I’ll be joining Andrew von Eschenbach, chairman of Project FDA and former FDA commissioner and former director of the National Cancer Institute at the National Institutes of Health; Paul Howard, a senior fellow at the Manhattan Institute and director of its Center for Medical Progress (parent of Project FDA); and Peter Huber, Manhattan Institute senior fellow and author of the forthcoming book, The Cure in the Code: How 20th Century Law is Undermining 21st Century Medicine. Also participating will be researchers, former FDA regulators, and representatives from innovative life sciences companies, patients’ groups, and the media.
I’m honored to be in such august company and to be asked to help solve this critical problem that affects every one of us. I’ll be talking about how the digitization and rapid sharing of clinical-trial and other health-care data can be used to speed up drug discovery and development – something I’ve written a lot about in the past.

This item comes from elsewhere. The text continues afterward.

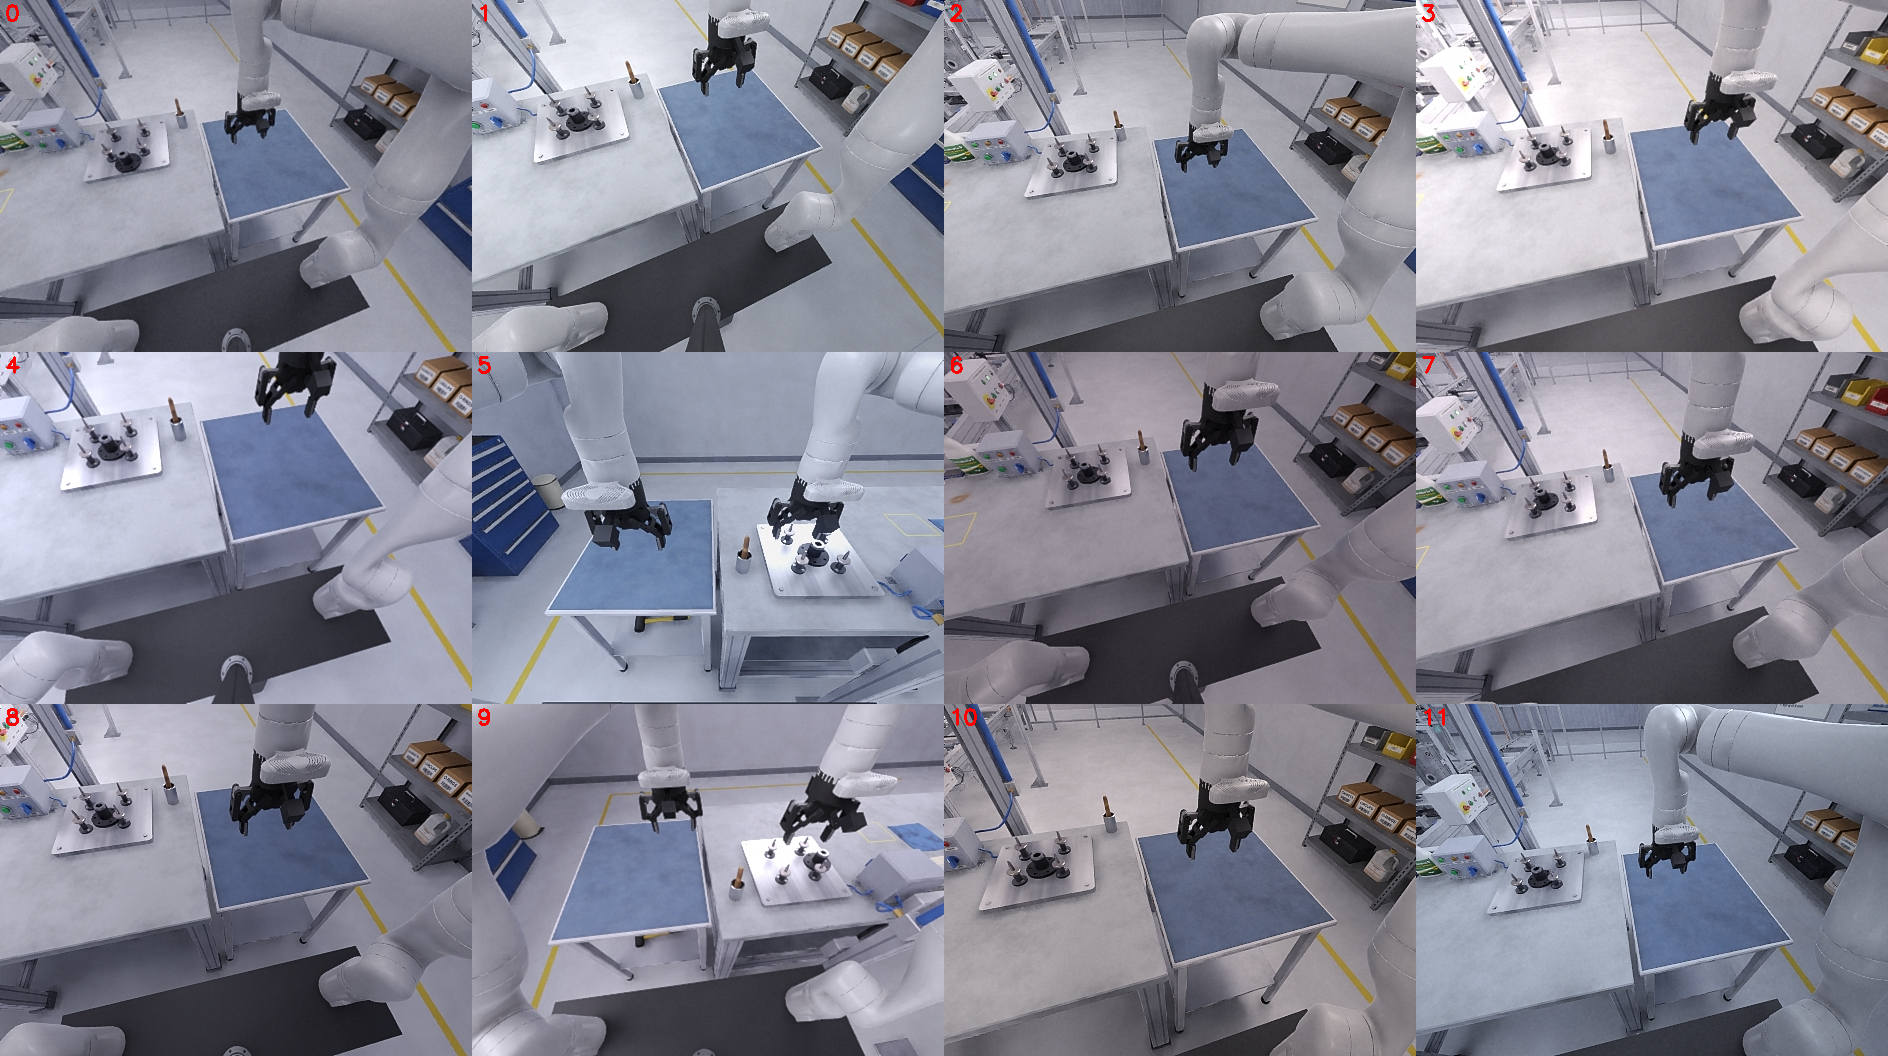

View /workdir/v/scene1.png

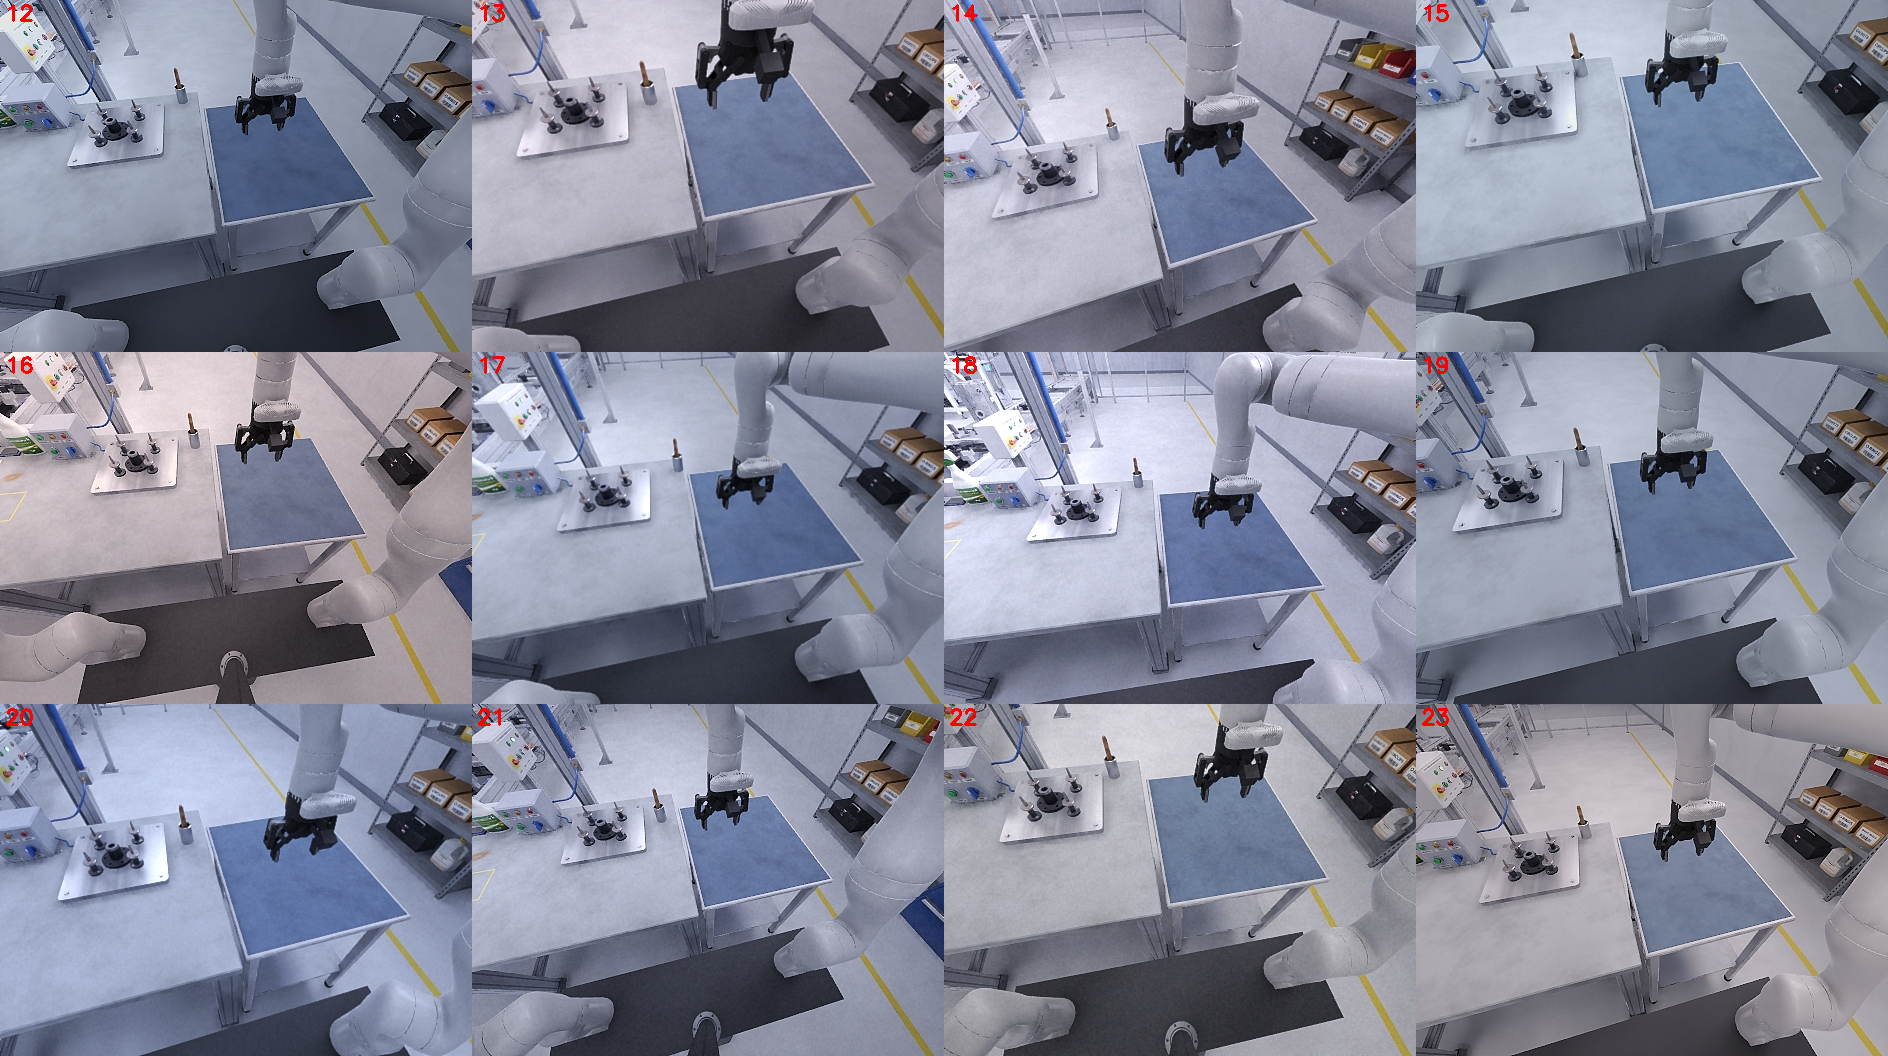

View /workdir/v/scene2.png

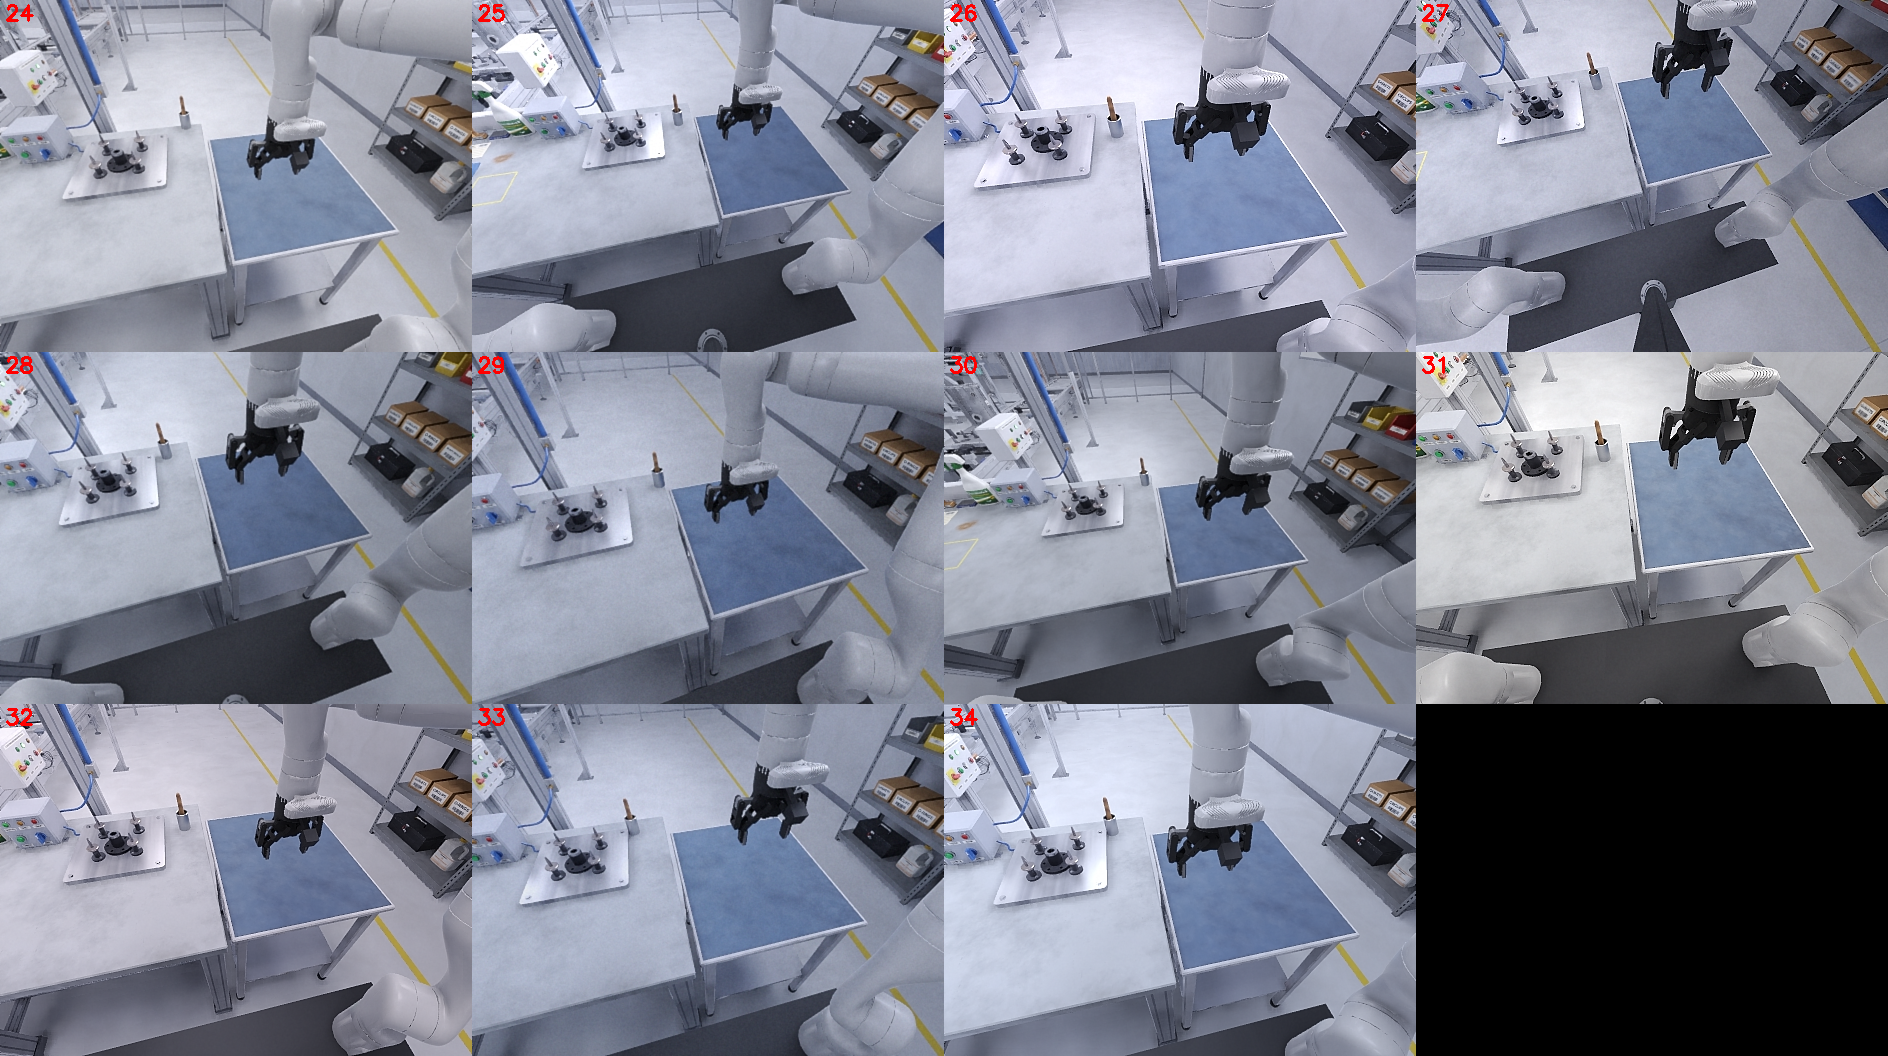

It’s no secret that the clinical trials process is an enormously expensive and time-consuming part of bringing therapies to market with FDA approval, with Phase 3 clinical trials – final testing for effectiveness on large groups of patients – particularly onerous. This terrific editorial, by Dr. von Eschenbach and Tomas J. Philipson, explains why the clinical trials process is broken and why modernizing it, using digital technologies, will not only save lives but also jump-start the US economy.
I firmly believe that we can use technology to help modernize the clinical trials process to satisfy the FDA and payors’ goals of safety and efficiency and pharmaceutical companies,’ physicians’ and patients’ needs for expedience.
Using digital technologies, we can create new levels of information liquidity, transparency and fluidity among physicians, patients and regulators. We can create amazing advancements in bench-testing, field data collection, and data analytics that complement the amazing advancements we’ve seen in molecular medicine. With the right digital technologies, we can afford to create medicines that serve smaller patient populations, for whom there had been little or no hope in the past due to cost.
We just need to think differently and apply the technologies that are mainstream on the World Wide Web today – and to get started…TODAY.